The report also notes that the abatement of the 6,435 units raises income tax revenue for Cleveland. The increase says the report is $509,044 a year. That is even more meager. It is $79 a year per abatement.

The report fails to give a figure of the lost income due to tax abatement. In other words, how much revenue is lost on the abated properties?

There are other points that need to be questioned.

For example, the report makes note of the dearth of housing construction in Cleveland in the past. “From 1980 through 1983, there was almost no construction of new residential units, with 20 or fewer added in each year. There were modest increments in 1984 and 1985, but the first substantial increment in the complement of new housing building did not occur until the passage of the first property tax abatement in 1987.”

That certainly appears very worrisome. It was and is a worry.

However, I looked back to the early 1980s. First, you might remember that Cleveland was nearly on its back, trying to come back from default caused in large part by major Cleveland banks.

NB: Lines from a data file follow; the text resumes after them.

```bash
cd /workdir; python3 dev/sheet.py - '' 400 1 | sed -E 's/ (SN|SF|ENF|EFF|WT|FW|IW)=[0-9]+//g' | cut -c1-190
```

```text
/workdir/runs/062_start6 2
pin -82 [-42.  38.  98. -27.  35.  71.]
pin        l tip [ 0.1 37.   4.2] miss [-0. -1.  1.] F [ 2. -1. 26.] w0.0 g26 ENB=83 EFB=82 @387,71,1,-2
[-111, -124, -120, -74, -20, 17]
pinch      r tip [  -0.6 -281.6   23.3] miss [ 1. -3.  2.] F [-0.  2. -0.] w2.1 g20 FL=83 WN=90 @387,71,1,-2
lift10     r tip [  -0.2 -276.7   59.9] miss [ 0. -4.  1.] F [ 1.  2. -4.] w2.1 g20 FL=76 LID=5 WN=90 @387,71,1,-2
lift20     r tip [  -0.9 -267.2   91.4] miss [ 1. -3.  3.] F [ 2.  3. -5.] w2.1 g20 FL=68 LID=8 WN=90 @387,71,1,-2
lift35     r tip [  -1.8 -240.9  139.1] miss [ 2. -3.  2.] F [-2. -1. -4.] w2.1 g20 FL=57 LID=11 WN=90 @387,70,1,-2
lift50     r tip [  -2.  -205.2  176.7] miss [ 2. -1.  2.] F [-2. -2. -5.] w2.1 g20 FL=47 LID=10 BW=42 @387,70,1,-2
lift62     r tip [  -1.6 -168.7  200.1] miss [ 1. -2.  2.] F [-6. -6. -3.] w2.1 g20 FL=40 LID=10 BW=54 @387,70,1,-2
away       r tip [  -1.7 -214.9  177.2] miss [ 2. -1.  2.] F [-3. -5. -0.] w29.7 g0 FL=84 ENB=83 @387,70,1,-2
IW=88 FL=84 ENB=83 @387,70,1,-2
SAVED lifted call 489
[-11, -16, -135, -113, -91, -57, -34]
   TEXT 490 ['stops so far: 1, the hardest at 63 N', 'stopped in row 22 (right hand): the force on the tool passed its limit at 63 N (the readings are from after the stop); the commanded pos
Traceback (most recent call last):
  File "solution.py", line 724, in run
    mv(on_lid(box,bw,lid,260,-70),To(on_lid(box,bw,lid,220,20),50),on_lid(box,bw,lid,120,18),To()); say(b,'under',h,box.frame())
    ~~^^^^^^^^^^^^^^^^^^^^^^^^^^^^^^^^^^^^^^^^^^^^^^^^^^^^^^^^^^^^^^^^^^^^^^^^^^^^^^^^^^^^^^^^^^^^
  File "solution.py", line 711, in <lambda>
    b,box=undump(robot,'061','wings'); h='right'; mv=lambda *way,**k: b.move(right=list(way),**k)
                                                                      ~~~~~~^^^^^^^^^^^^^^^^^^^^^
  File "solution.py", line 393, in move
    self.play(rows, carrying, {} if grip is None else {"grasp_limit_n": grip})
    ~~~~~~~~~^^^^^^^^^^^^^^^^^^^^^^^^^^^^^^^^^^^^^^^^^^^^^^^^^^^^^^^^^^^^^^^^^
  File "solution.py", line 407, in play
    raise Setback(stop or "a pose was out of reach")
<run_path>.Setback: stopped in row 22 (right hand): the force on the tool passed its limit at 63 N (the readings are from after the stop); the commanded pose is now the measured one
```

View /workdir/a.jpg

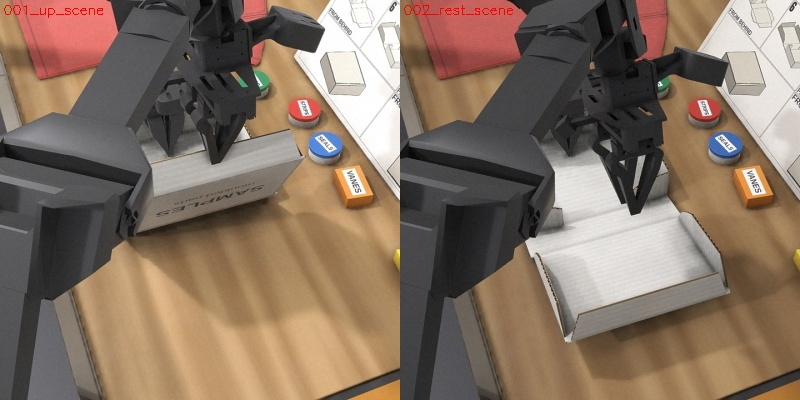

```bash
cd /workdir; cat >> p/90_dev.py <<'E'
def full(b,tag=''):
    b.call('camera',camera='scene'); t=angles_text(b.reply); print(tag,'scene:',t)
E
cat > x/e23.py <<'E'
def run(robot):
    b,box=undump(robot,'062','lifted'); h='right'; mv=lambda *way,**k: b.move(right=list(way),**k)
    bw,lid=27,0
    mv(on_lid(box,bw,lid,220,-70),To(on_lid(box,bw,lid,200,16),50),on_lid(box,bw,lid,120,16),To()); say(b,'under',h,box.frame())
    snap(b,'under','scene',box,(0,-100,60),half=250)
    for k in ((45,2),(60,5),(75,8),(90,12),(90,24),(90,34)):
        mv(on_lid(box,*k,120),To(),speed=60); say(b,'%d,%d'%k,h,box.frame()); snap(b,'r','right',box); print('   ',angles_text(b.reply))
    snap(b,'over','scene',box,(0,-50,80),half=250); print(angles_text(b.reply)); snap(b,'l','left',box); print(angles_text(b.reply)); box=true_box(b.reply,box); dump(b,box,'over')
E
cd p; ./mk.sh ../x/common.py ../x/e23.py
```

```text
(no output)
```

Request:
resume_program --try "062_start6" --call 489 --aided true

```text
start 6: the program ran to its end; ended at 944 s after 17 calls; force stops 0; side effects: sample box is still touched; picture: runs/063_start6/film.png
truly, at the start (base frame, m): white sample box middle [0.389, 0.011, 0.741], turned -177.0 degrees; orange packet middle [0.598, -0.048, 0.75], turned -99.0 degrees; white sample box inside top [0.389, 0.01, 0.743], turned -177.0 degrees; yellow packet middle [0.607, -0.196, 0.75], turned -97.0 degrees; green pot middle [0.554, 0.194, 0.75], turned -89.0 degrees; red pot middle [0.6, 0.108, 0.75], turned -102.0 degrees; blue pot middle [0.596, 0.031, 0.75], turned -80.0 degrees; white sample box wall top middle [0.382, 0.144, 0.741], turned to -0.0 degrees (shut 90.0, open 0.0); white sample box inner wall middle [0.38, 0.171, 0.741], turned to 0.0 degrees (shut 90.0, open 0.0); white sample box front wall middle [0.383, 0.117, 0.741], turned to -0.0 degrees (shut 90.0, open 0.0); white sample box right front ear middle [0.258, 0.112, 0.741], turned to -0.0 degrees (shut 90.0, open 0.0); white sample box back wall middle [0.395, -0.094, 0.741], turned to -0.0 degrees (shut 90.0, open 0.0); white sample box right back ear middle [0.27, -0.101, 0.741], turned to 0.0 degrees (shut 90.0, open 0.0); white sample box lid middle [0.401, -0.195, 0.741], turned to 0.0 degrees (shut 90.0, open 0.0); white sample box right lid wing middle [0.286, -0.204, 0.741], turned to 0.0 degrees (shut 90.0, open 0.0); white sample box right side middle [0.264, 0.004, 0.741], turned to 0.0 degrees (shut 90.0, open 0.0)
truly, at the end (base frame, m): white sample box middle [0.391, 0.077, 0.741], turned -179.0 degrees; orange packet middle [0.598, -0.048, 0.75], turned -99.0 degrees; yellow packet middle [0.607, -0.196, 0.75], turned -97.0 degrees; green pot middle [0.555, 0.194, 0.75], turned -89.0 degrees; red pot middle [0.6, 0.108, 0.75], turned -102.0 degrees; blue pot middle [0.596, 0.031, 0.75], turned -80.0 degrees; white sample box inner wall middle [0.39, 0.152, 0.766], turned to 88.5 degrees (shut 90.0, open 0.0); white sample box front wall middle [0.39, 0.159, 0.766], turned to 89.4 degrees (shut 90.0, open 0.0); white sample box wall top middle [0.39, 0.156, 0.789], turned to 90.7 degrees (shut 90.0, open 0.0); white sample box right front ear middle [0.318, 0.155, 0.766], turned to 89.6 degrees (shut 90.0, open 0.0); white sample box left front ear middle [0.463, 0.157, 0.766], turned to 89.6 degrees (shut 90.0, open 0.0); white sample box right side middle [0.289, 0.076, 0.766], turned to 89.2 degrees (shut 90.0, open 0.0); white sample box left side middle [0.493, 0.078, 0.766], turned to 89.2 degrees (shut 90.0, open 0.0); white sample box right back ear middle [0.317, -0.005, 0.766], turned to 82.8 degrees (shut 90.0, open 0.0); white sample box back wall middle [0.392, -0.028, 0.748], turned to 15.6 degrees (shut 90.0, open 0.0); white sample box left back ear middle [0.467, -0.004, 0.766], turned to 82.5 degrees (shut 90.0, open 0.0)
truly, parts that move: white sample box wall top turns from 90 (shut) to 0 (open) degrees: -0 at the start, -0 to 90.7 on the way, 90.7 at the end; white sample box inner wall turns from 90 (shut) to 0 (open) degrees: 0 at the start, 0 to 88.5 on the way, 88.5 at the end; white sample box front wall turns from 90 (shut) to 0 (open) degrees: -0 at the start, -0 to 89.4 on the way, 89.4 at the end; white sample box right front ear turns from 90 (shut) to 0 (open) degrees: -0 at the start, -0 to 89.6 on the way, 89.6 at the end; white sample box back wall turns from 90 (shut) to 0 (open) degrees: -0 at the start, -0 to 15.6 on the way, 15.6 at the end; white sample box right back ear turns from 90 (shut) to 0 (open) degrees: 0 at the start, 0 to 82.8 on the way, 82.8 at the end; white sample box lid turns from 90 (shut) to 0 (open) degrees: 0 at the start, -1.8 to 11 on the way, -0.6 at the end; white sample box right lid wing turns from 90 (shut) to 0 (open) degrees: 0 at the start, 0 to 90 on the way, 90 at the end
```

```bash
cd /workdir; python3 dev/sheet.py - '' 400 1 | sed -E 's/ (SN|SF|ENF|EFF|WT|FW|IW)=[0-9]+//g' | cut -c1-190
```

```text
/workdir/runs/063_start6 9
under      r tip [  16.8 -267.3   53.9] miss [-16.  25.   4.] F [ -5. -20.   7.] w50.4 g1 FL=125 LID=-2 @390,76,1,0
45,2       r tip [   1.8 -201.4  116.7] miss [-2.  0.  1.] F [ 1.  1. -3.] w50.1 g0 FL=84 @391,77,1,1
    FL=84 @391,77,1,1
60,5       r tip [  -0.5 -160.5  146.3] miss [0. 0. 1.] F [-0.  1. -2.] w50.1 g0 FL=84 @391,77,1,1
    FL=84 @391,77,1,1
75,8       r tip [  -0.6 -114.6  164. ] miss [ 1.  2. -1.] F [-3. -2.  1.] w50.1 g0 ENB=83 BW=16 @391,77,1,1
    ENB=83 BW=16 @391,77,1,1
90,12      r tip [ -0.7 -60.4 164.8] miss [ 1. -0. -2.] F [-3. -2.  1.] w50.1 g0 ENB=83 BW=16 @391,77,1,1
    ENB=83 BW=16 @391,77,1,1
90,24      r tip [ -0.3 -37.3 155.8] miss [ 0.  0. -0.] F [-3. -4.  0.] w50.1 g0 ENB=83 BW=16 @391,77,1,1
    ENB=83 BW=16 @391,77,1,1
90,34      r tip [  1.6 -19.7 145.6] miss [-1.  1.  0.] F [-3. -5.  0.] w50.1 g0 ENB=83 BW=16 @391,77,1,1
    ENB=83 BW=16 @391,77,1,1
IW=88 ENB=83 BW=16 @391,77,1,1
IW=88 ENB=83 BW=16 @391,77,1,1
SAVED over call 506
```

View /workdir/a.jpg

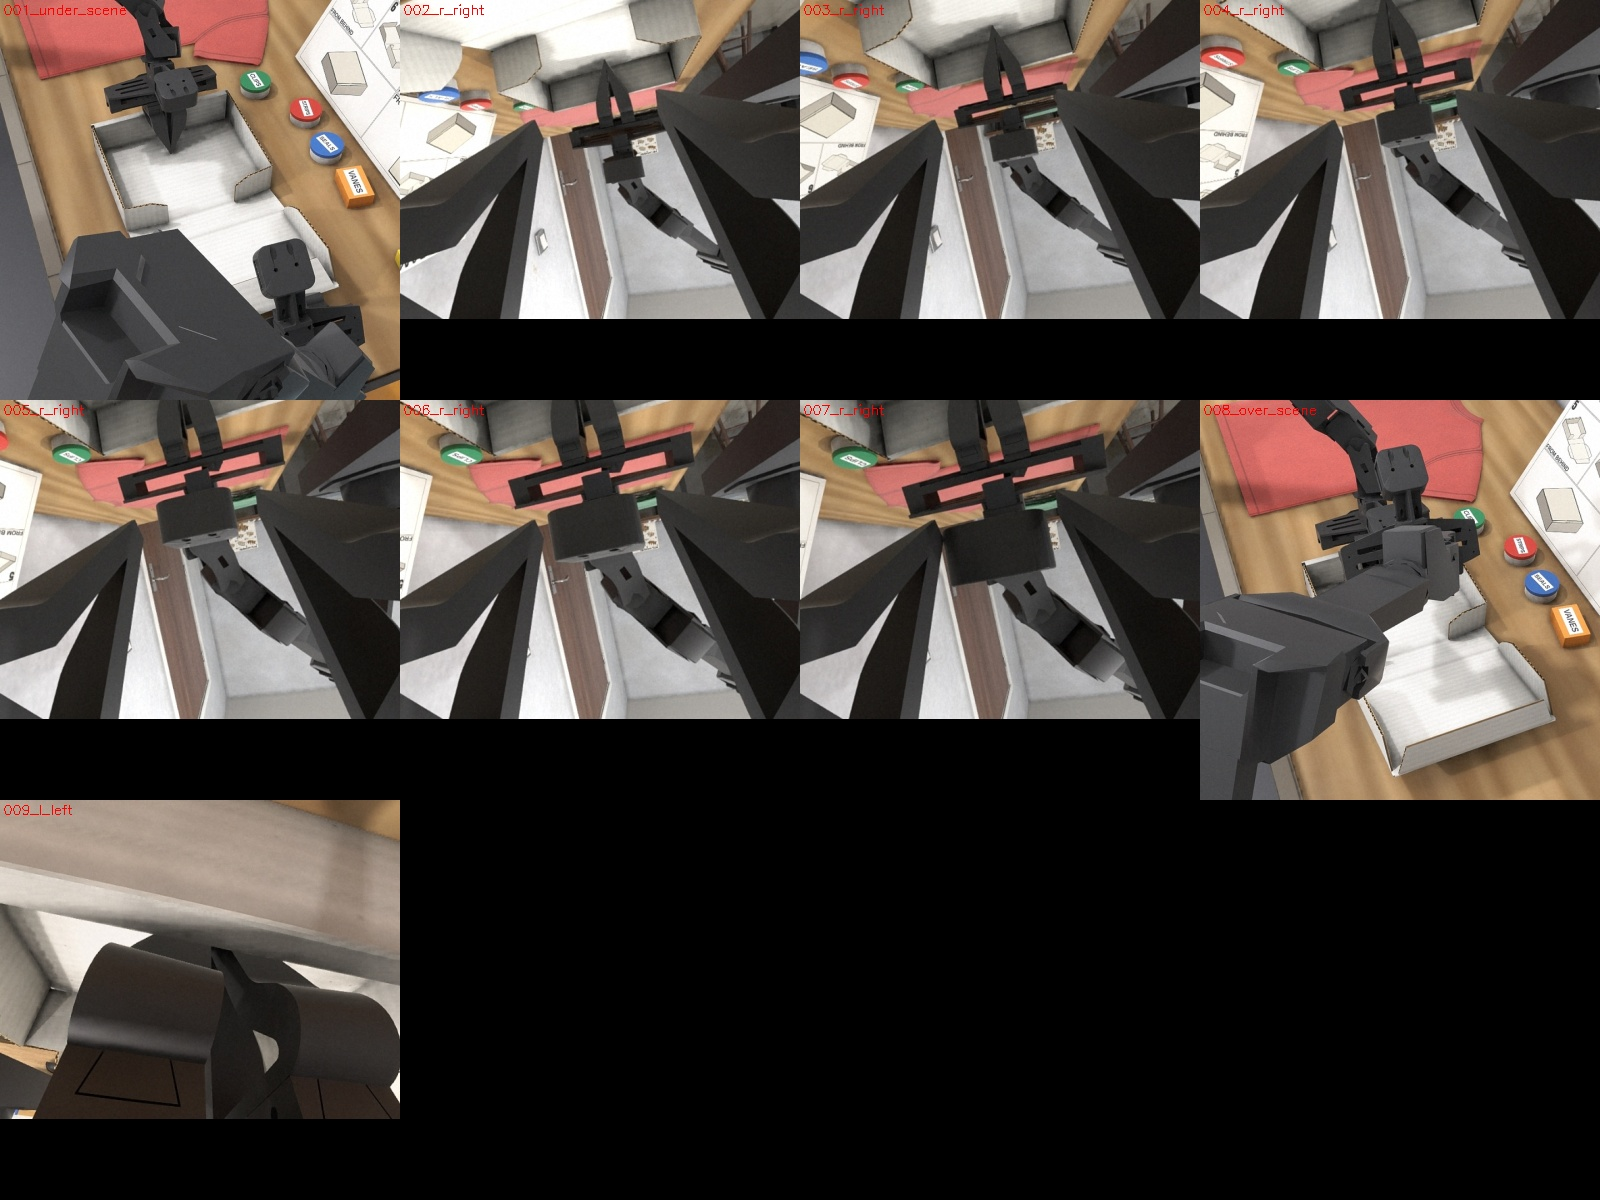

I also check mortgage rates during that period and use this quote from a professor of real estate, as noted in bankrate.com. It suggests that Cleveland was not alone in struggling for new housing during that period.

“Memories may be short. I remember when mortgage rates were 21 percent,” said the professor. The article adds, “That was in 1979-1980.”

Therefore, it was not only Cleveland hurting. High interest rates weighed heavily on the housing market.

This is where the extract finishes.